Our laws recognize that married persons have two distinct and well-defined property rights. These two are naturally incident to the conception that their status with reference to property is one of marital partnership. The first right is that of each of the spouses to their separate property, and the second is as to the community property belonging to both, in which their rights are unified and are equal. All property, effects or gains must necessarily fall within one or the other of these classes. Our lawmakers have not troubled themselves to define community property, other than to say that it shall include all property acquired by either the husband or wife during marriage, except that which is the separate property of either one or the other. In many cases, and in the present one, no other definition is necessary. The statutes having defined and limited the separate property of the husband and wife, it follows with absolute certainty that all other property acquired by them during the marriage is a part of the common estate. So generous was the civil law to the cause of the community estate that the Legislature has seen fit to somewhat liberalize the provisions with reference to the separate estates of the husband and wife, but the statutory provisions with reference to the separate estate must be strictly construed, leaving the law with reference to the community rights to be construed with the greatest freedom. This we conceive to be the meaning of Article 4623, which provides that all the effects which the husband and wife possess at the time the marriage may be dissolved shall be regarded as common effects or gains, unless the contrary besatisfactorily proved. So concisely and appropriately has this been expressed in a recent decision by the Supreme Court of Arizona that we make the following brief quotation therefrom:
"The law makes no distinction between the husband and wife in *402
respect to the right each has in the community property. It gives the husband no higher or better title than it gives the wife. It recognizes a marital community wherein both are equal. Its policy plainly expressed is to give to the wife in this marital community an equal dignity, and make her an equal factor in the matrimonial gains. It recognizes that property acquired during marriage by community funds or the labor and industry of either spouse . . . is the common property of the husband and wife. All that either the husband or wife or both may acquire during the existence of the marriage, other than is specifically excepted,
is an acquest of the community, and the presumption in all doubtful cases is strongly in favor of treating that which either spouse may own as community property. It recognizes that the wife in her station is as much an agency in the acquisition as the husband, and is entitled to just as great an interest. It is altogether fitting and proper that woman should be thus esteemed by the law in fixing her status if she is to be considered in fact as well as in theory an essential factor in the economy of the marital community." La Tourette v. La Tourette, (15 Ariz., 200),
This is the holding of our Supreme Court in Dixon v.
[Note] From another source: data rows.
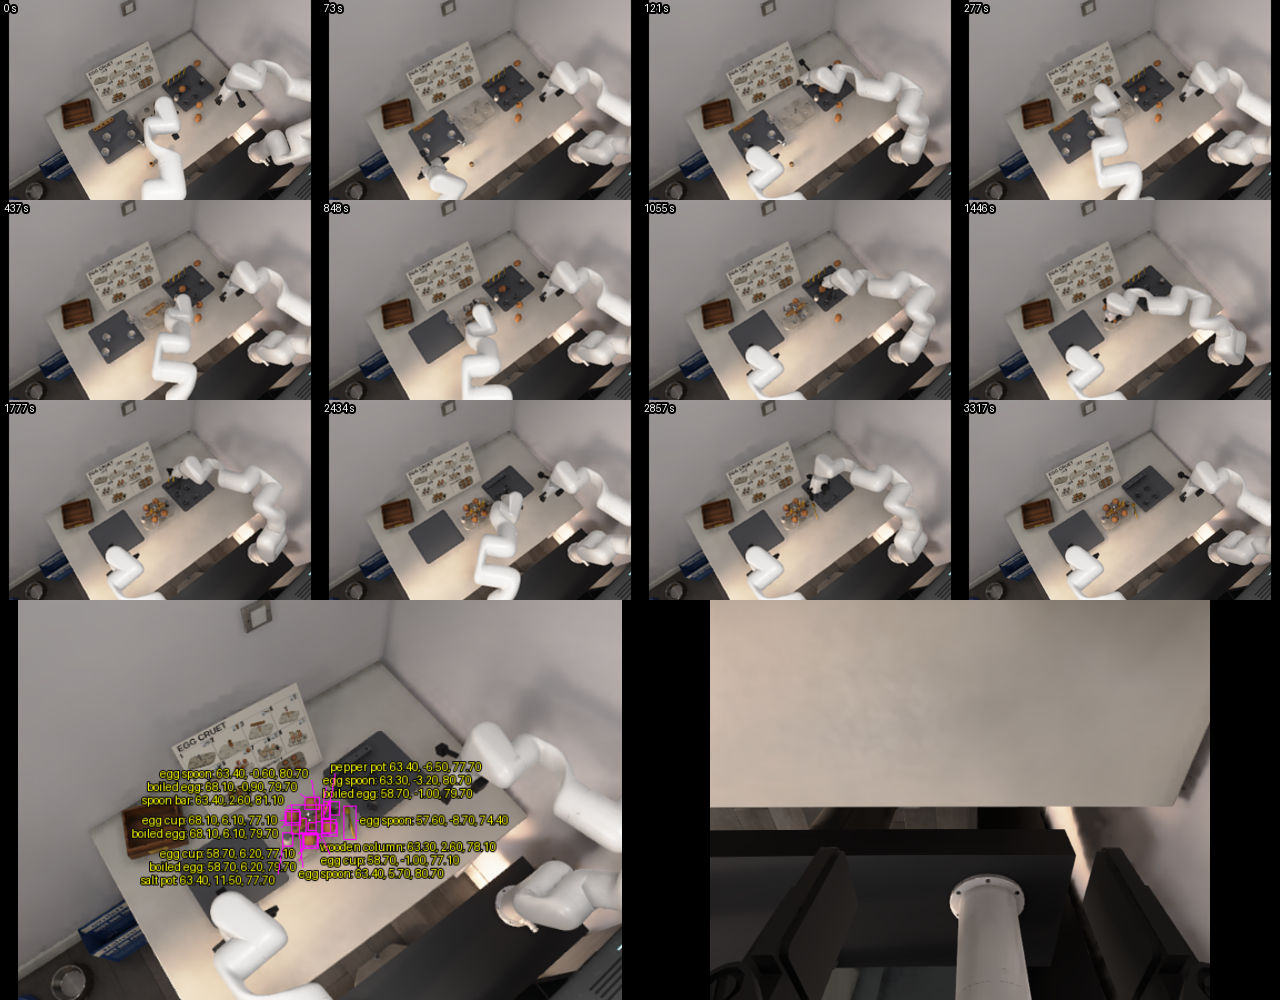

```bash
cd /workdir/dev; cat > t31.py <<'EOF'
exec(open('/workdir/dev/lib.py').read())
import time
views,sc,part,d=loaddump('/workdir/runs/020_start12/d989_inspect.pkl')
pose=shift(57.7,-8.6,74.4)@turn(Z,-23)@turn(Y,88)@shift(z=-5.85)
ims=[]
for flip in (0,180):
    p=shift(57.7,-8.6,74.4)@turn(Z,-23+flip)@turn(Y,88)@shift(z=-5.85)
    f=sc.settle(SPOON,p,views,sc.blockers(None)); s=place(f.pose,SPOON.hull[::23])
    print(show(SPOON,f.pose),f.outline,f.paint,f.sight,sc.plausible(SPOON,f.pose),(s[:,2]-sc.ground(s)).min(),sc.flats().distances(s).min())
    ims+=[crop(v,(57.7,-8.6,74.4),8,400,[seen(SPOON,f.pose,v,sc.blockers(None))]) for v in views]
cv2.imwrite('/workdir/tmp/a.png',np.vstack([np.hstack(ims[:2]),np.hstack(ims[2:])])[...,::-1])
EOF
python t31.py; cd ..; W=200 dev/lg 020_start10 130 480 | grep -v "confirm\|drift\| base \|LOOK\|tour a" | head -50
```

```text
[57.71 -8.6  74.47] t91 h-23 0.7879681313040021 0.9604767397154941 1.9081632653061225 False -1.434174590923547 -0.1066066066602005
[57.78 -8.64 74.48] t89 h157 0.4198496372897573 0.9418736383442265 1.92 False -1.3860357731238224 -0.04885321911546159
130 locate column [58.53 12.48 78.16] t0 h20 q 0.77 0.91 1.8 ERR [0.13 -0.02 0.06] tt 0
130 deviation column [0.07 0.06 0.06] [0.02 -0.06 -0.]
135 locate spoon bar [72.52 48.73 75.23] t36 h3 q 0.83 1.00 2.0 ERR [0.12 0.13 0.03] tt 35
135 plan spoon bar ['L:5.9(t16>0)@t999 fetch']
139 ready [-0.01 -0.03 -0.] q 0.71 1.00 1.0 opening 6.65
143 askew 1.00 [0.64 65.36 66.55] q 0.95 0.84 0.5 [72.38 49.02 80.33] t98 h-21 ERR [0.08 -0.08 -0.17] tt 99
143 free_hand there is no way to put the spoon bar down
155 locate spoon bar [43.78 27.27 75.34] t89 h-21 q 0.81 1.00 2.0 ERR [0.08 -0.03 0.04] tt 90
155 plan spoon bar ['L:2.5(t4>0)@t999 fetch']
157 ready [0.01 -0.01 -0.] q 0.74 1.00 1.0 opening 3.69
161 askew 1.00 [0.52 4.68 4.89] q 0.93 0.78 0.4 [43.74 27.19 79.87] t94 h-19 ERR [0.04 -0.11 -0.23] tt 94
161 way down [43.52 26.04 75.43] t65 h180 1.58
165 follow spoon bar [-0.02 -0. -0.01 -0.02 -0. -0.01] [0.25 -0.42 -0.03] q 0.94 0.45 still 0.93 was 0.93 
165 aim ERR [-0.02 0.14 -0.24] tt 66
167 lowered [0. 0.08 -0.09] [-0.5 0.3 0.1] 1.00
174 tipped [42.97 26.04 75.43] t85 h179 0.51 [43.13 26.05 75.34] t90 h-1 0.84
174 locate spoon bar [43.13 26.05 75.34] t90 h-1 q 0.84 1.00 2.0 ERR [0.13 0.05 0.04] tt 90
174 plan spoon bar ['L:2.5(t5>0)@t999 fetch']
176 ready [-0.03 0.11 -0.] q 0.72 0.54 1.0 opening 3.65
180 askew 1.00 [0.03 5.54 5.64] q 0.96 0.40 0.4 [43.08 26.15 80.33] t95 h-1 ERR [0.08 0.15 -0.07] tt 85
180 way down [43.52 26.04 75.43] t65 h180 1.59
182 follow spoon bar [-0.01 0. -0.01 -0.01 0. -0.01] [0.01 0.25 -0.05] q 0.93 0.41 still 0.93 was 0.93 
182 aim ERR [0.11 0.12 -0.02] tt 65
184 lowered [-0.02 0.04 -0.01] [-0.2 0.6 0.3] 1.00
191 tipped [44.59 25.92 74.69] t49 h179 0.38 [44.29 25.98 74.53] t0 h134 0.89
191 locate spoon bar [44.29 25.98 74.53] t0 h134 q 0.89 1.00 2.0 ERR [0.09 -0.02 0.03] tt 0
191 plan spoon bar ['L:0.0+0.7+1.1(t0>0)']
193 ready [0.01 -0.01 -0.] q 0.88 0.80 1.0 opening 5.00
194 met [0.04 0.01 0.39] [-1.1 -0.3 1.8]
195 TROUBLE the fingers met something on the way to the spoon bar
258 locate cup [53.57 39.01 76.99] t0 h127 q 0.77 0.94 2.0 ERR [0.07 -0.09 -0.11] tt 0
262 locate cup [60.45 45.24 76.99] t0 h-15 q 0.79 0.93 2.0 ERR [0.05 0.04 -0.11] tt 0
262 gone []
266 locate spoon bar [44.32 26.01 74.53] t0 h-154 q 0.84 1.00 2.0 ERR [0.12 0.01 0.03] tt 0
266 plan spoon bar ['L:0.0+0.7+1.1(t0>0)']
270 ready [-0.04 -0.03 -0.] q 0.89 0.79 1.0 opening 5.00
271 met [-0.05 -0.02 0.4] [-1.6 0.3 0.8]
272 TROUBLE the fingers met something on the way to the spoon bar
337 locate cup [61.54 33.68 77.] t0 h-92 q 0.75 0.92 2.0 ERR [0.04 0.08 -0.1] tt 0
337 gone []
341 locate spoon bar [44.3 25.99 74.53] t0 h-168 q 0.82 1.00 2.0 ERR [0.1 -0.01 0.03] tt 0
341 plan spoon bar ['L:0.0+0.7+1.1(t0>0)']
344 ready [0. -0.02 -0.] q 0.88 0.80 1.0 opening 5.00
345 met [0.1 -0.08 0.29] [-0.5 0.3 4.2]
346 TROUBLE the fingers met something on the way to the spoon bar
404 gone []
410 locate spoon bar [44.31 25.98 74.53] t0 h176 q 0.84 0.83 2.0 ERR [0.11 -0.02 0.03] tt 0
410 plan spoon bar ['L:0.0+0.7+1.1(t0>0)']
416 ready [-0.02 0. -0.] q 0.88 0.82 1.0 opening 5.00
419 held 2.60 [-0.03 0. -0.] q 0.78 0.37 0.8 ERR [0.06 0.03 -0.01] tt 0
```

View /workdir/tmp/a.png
Sanderson,
Judge Speer, whose book upon Marital Rights is regarded as of the highest authority, defining what constitutes the community property says:
"It includes all property acquired by either husband or wife during marriage except that acquired by gift, devise or descent, and except the increase of the separate lands. No limitation whatever as to source of title or means of acquisition are imposed, further than the exceptions noted. Whether the new acquisition be the result of the husband's individual labor, skill or profession, or of the wife's, the rule is the same. If the earnings be the fruits, revenues, hire, increase, profits or interest derived from the individual estate of either spouse, or from the community estate, all come within the scope of the statute. The term `property' as used in the act is employed in its ordinary legal sense, and includes all things to which that appellation may be given, whether corporeal or incorporeal, real or personal."
And further he says:
"The general trend of our decisions is to hold the community the all-important estate during marriage, and to regard the separate estates as creatures wholly of the statute; and where there is doubt or difficulty in applying the strict letter of that statute to a particular fund or property, the usual course is to declare it community by force of the presumptions previously noticed." *403
It is hardly necessary to notice the contention that the amount due by The Texas Company at the death of Joseph H. Lee was not "property," or had not been "acquired" during the marriage with Mary Lee. The agreed statement of facts specifically shows that under the plan adopted by the company there "accrued as a death benefit . . . the sum of $1260.00." As we construe this language, and the plan that was followed by the company, this sum of money had already been accumulated and was due under the contract with Joseph H. Lee, but that its payment was merely held in abeyance until the happening of certain contingencies. The word "acquired" is not to be construed in any restricted sense, but must necessarily have that broad signification as will include all effects or gains or property of every kind coming to the husband or wife during coverture in any manner other than by "gift, devise or descent." Savage v. Wauhop,
It is only left for us to determine whether or not the death benefit which had accrued at the date of the death of Joseph H. Lee was a "gift" to him, for, admittedly, it was not acquired by "devise or descent;" and if it be determined that it was not a "gift" it necessarily follows that the same was a community acquest of Joseph H. Lee and Mary Lee. Bouvier defines a gift to be:
"A voluntary conveyance or transfer of property; that is, one not founded on the consideration of money or love. A voluntary, immediate, absolute transfer of property without consideration."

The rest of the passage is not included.